All dies kann nur geschehen, weil Informationen nur hinter vorgehaltener Hand verbreitet werden. Nur einen schwachen Menschen kann man treten, andere wuerden sich dies nicht gefallen lassen denn sie kennen ihre Rechte. Sicher wuerde auch Marcellos Mutter viel lieber arbeiten gehen und waere froh wenn sie ein gesundes Kind haette das ihr dies gestatten wuerde. Auch meine Tochter wuerde lieber arbeiten gehen als sich laufend bloede Sprueche anhoeren zu muessen. So ergeht es vermutlich den meisten Hilfesuchenden. Sie gehen nur zu diesen Aemtern und Behoerden wenn es absolut nicht anders geht.
Aber sie sind und bleiben die Bettler die an die Tuer klopfen und sind somit der Willkuer der Sachbearbeiter ausgesetzt die sicher nicht bedenken, das es ihnen schon morgen aehnlich ergehen koennte. Waeren sie informiert und wuerden sie mit klaren Forderungen an die Sachbearbeiter herantreten, dann wuerden sie ohne grossen Aufwand sofort das ihnen zustehende erhalten.
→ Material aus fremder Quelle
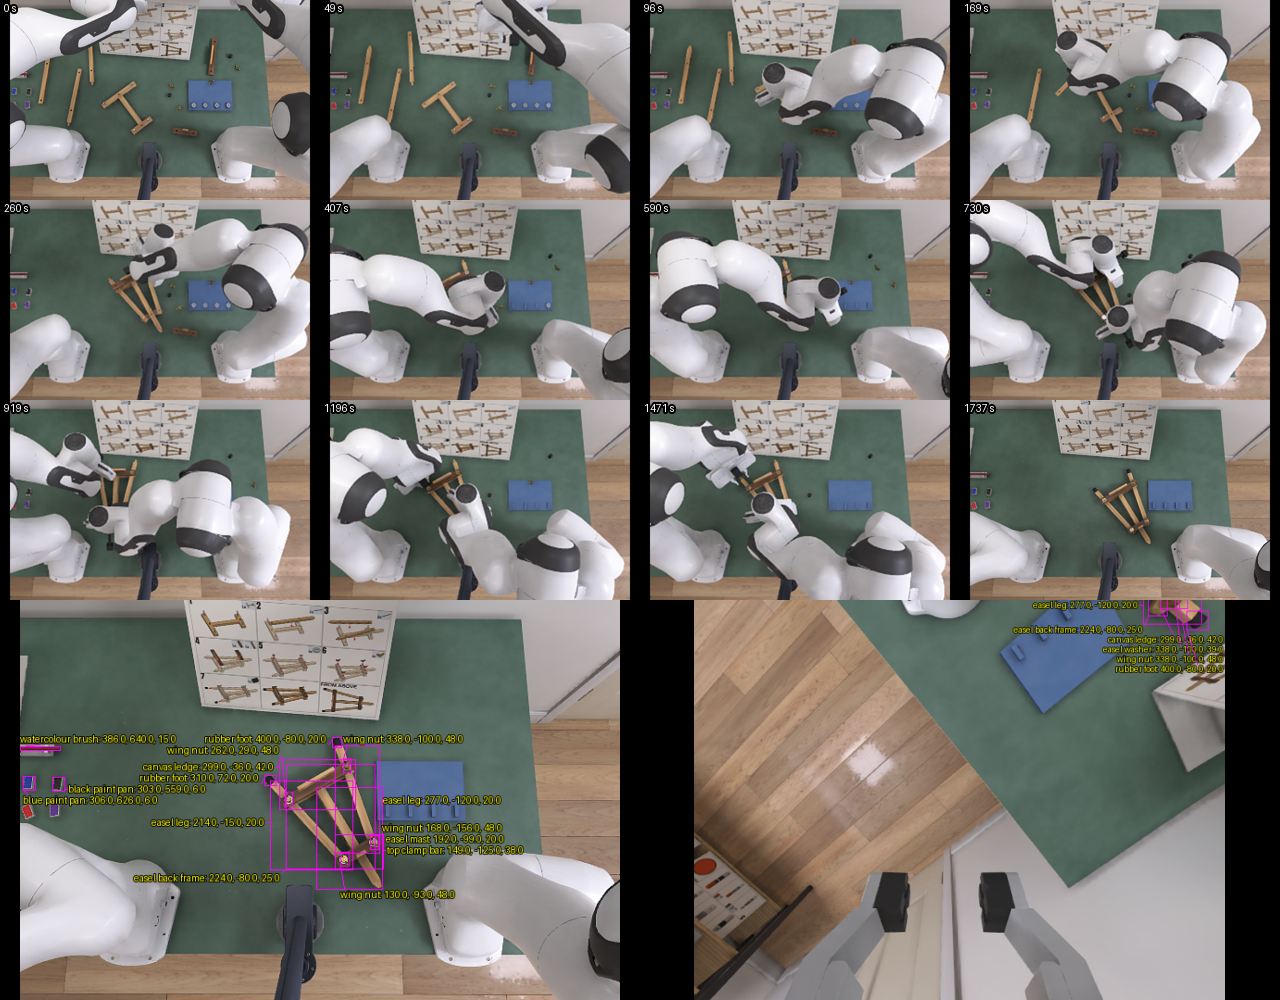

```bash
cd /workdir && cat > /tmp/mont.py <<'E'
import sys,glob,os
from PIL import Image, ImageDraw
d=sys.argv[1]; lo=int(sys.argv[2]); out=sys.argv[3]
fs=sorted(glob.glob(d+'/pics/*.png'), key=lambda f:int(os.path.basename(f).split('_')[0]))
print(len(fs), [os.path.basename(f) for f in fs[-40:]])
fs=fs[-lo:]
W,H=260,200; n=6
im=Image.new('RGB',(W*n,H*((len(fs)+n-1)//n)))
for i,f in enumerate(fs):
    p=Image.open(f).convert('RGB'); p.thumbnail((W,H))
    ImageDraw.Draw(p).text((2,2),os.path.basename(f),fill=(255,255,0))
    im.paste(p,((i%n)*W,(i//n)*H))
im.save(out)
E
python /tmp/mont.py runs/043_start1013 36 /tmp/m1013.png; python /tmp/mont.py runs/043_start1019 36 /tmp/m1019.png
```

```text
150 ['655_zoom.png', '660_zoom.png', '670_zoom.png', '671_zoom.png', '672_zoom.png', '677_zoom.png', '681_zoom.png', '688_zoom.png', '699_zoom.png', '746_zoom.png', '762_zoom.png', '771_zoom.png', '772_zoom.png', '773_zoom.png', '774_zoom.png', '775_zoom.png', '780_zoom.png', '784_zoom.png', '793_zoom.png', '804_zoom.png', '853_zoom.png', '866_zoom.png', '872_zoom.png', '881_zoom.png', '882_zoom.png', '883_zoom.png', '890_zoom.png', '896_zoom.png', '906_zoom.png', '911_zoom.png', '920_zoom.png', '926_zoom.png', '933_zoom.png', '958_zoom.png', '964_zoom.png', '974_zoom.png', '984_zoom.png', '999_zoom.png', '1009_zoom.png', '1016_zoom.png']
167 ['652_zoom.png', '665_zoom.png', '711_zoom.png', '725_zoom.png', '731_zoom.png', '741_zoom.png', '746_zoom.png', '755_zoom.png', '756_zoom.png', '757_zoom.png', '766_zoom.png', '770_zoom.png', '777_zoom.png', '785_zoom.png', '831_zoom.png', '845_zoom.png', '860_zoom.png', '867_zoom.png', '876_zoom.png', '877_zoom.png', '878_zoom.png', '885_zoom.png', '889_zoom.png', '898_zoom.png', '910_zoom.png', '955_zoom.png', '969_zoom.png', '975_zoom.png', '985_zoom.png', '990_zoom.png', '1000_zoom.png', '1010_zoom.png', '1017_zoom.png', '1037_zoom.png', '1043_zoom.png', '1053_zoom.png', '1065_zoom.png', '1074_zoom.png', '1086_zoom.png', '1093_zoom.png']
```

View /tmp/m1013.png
Sicher hat der Gesetzgeber sich dies so nicht voegestellt, aber leider ist dies die alltaegliche Wahrheit in der unsere Familien und Hilfesuchenden leben muessen. Auch langsam aufkommende Aggressivitaet bei manchen Hilfesuchenden die am Ende ihrer Kraefte sind, ist fuer mich verstaendlich. Meiner Meinung nach sollten auch Sozialaemter ihre Arbeit machen und nicht verschleppen. Sie sollten Unterlagen an die Krankenkasse schicken und zugesagte Zahlungen auch leisten und es nicht einfach vergessen was dann zum Rausschmiss aus der Krankenkasse fuehrt. S I E sollten erforderliche Unterlagen von einem Vater anfordern und nicht die geschiedene Ehefrau dazu auffordern, besonders dann wenn bekannt ist das er keinerlei Mitarbeit leistet. Gutachten und Anfragen wie z.B. fuer einen Rolliwagen sollten schneller bearbeitet werden und nicht Montae dauern. Die vielen Beispiele lassen sich hier nur annaehernd auffuehren.
Heute brauchen diese Kinder und dehren Familien Hilfe und nicht erst in einigen Monaten. Heute ist die Entscheidung eines freundlichen Mitarbeiters gefordert und nicht eine Aktenablage in's naechste Schubfach aus der man das ganze erst bei einer Klage wieder herausholt.

Aber wir alle koennen schon heute helfen und sei es nur, dass wir mit offenen Augen durch die Welt schreiten und sehen was um uns herum geschieht. Wenn's draussen schuettet , nehmen sie vom Kindergarten die Mutter und ihr Kind einfach in ihr Auto mit und bringen es trocken nach Hause, Haben sie ein Stueck Kuchen uebrig und wissen das ihre alte Nachbarin sich so etwas nicht leisten kann, warum bringen sie es ihr dann nicht einfach vorbei? Die kleinen Dinge sind es die unser Leben verschoenern - nicht Geld, Reichtum oder Macht. Das zumindest sind die Wertvorstellungen so wie ich sie einmal als Kind gelernt habe. Ich hoffe, das sich einige von Ihnen meiner Meinung anschliessen koennen. Nur wir koennen diese Welt verbessern. Ueberlassen wir es nicht der Arroganz und der Blindheit. Es hilft nichts wenn wir nur meckern und jammern, W I R muessen auch etwas dafuer tun.